A minor roadblock on the way to the airport…

Journey 5: Turkish Riviera to Cappadocia (📌633km)

🐇 Team Hare flew from Antalya to Kayseri via Istanbul on Pegasus Airlines, then hired a car to drive the remaining 75km to Göreme

🐢 Team Tortoise spent a bonus day exploring the old town of Antalya (ok, ok, we spent about four hours exploring and then the subsequent four hours sitting on a terrace, drinking beer, writing blog posts and watching the sunset). We then caught an overnight bus from Antalya to Göreme, arriving at 7.30am the following morning

Team Hare 🐇Team Tortoise 🐢
TimeApprox. 3 hours in the air (but 11 hours door to door)9.5 hours
Cost£230£32.71
Carbon368 kgCO2e30 kgCO2e
Comfort6/105/10
Comments“The famous cheese and sundried rolls were nicely delivered to us in packaging with our names on. We had one on each sector! Living the dream. I only ate one and I was still digesting it a couple of days later. Our baggage was tagged all the way through and the stopover airport was quite pleasant.”“An easy journey and about as comfortable as we could have hoped on an overnight bus. If only they didn’t keep turning the lights on at rest stops! Thankfully Oli’s invention of the Sensory Deprivator 3000 (eyemask + hood + noise cancelling headphones) tends to be pretty effective. The afternoon spent drinking beer might have helped, too.”
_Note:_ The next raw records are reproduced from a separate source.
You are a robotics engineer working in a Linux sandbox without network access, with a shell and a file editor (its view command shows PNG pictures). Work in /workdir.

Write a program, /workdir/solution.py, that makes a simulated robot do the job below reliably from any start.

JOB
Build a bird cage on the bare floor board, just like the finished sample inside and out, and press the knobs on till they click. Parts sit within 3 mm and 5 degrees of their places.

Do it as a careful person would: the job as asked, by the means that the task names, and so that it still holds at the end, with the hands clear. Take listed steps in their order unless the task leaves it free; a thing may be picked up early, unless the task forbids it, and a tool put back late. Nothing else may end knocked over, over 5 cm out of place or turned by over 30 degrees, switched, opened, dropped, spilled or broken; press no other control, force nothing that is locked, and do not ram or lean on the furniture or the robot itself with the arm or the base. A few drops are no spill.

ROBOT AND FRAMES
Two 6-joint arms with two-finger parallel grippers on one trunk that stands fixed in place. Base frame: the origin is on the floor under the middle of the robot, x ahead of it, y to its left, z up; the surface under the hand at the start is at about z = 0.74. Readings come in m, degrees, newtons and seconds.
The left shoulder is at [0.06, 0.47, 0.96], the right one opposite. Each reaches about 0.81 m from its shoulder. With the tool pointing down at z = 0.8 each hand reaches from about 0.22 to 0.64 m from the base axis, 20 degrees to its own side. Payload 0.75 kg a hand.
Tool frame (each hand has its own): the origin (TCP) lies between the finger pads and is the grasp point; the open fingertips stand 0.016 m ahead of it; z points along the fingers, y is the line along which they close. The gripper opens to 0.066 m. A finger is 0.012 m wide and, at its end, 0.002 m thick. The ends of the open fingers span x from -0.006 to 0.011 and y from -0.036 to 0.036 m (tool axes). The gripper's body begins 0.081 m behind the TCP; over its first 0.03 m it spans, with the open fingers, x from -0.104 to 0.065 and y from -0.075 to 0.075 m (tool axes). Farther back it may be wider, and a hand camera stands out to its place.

Verdict: Surely Team Tortoise 🐢 won this leg hands (hooves?) down!

Overall verdict

Would I do the above trips in the same way again? Absolutely not! I knew Turkish Civil Aviation was well developed but made an assumption that the road network was in poor condition. Wrong. The intercity road network is excellent and in very good condition. It would have been quicker, cheaper and more enjoyable to travel together and keep the same car for the entire trip. I don’t know why we did it the way we did. My excuse is that we only had a couple of days to make the hire car bookings and airline reservations. In the past I’ve always driven between points of less than around 500 miles. You see so much more.

Call Mick, representing Team Hare 🐇

On reflection, with four of us travelling, a car share would have been the best option, saving approximately 69% of emissions (largely through avoiding the three domestic flights). We also learnt a 17-hour lesson that there’s a good reason why trains are so much cheaper than buses in Turkey. In future, we’ll consider travelling by car as a viable alternative when there’s a group of us – we’d been avoiding it outright until now.